国保は、すべての国民が貧富の格差なく、安心して医療を受けられることを公的に保障し、国民皆保険制度の根幹を成すものです。国の進める国保の広域化に反対するとともに、国や都に対して財源措置を求め保険料引き下げるべきです。また国に対して、4月からの70歳から74歳までの医療費の窓口負担を一割から二割負担への引き上げを中止をするよう求めるべきです。
介護事業会計
介護保険料は据え置かれるものの一人当たりの平均保険料は6万3633円となります。高齢者の暮らしは年金が削減され、消費税増税による負担増によって一層困難になっています。区の保険料軽減制度の利用者はわずか67人に過ぎません。軽減制度の対象者を拡大するため、預貯金額の撤廃などの改善を早急に実施すべきです。
また、特養ホームの待機者は全国で52万人、区内では650人と深刻です。高い保険料を払い続けてきたのに介護が必要になっても介護が受けられない。制度の根幹にかかわる問題になっています。
こうした中で、安倍内閣は、特養ホームの入所制限や要支援者が必要な介護を受けられなくする大改悪が進められようとしています。高齢者の人間としての尊厳を脅かす介護保険制度の改悪に反対すべきです。
後期高齢者医療事業会計
新年度の保険料は、平均保険料は、9万2980円になり4118円が引き上げられ、制度発足から6年間で13000円もの大幅な負担増となります。
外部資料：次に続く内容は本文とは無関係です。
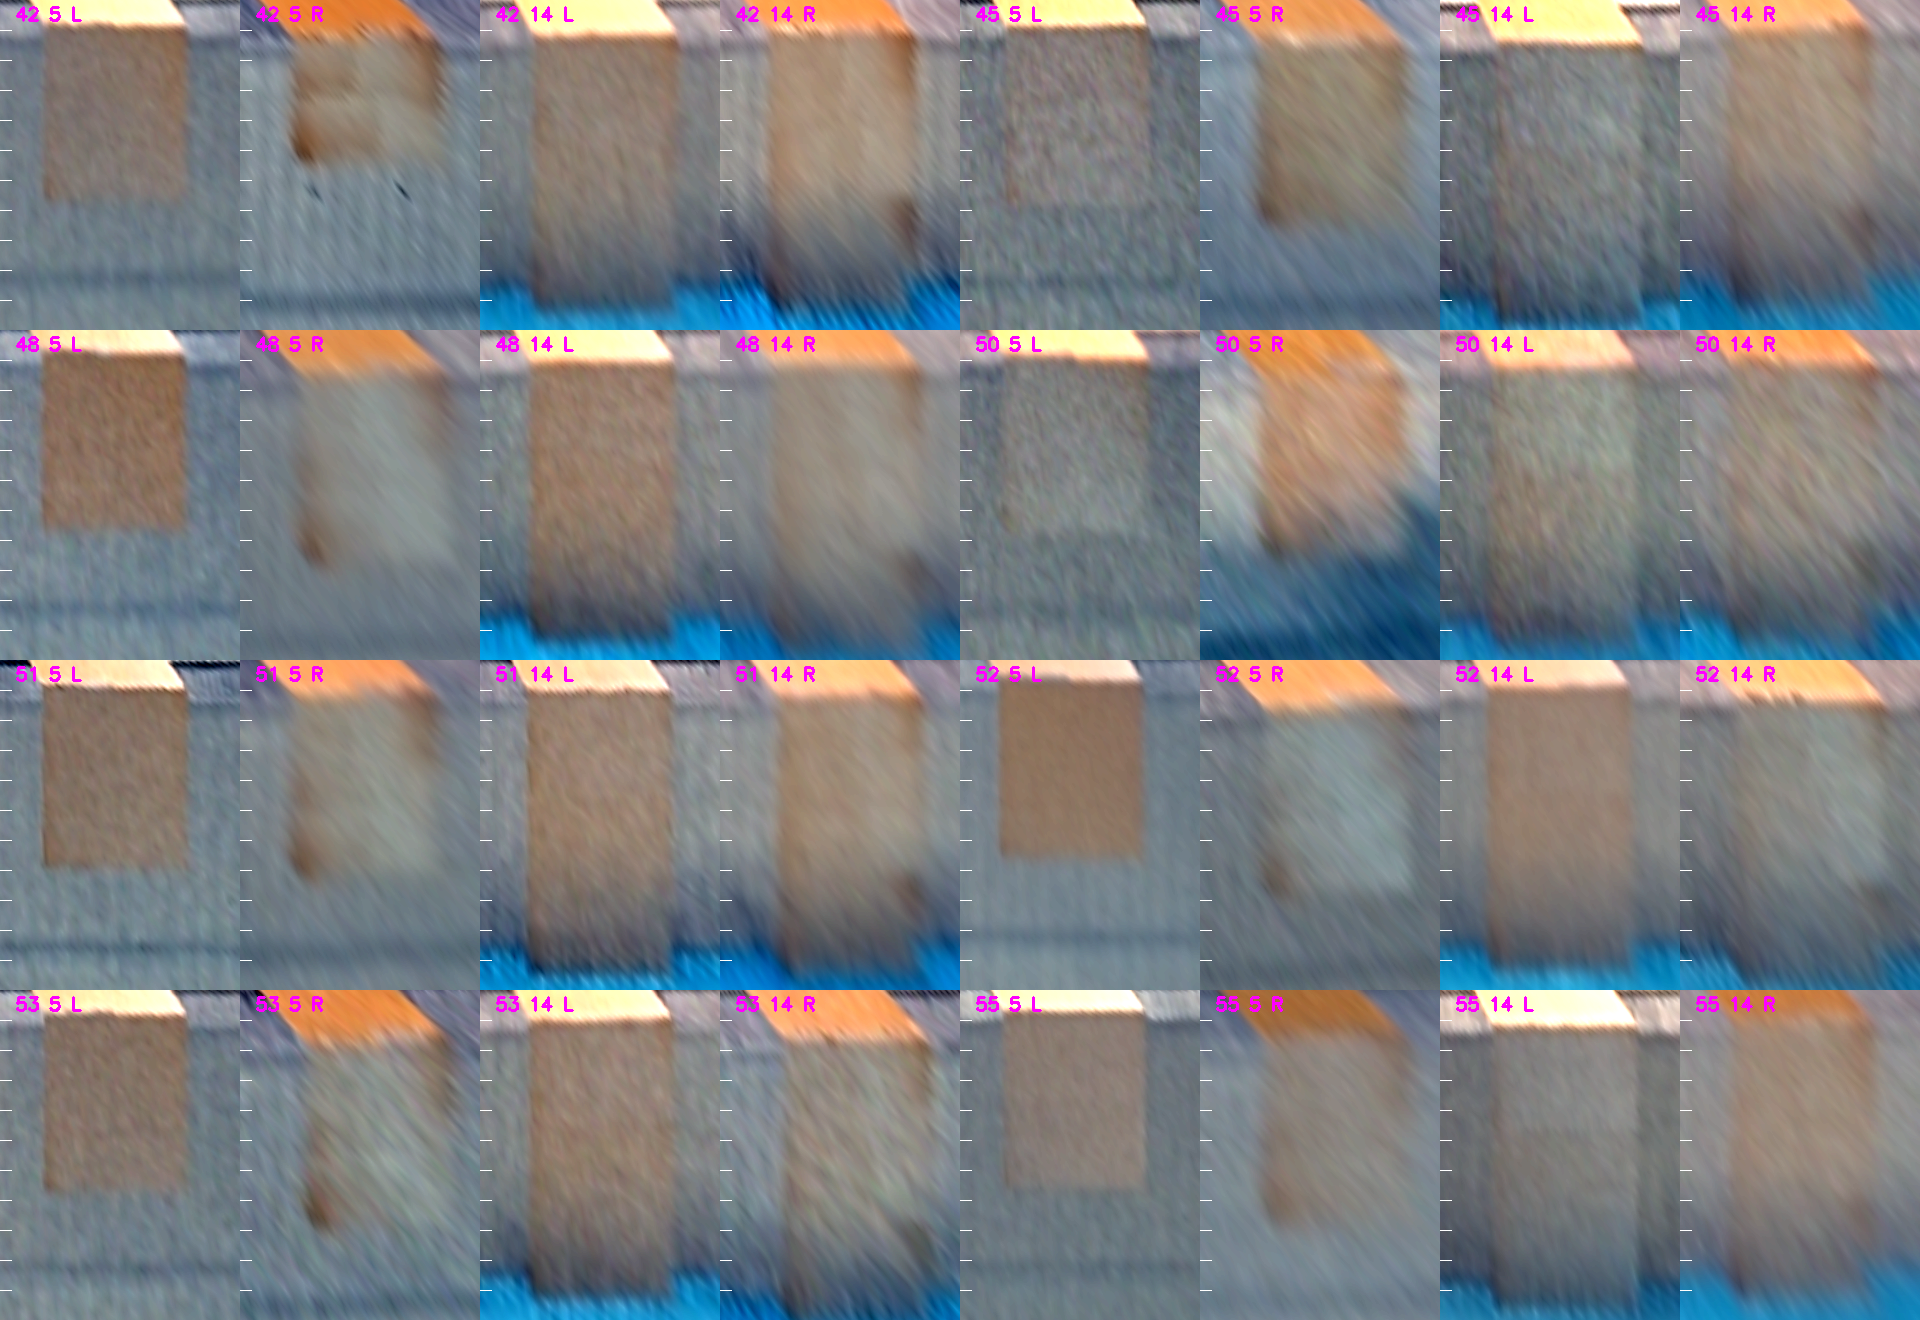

高齢者は頼みの年金が昨年に続き4月からも減らされ、消費税増税で新たな負担を強いられる高齢者の暮らしに追い討ちをかけるものです。制度の導入時,厚生労働省の担当幹部は「医療費が際限なく上がる痛みを、高齢者自ら痛みで感じてもらう」と明言していたように高齢者に耐え難い負担を押し付けています。75歳以上の高齢者を別枠の医療制度に囲い込み、年齢で区別・差別する世界でも異例の高齢者いじめの医療制度です。高い保険料は高齢者の負担能力をこえ、高齢者の健康と命にかかわる問題となっています。国に対して差別的な医療制度はすみやかに廃止するよう求めるべきです。
以上三会計の反対の討論といたします。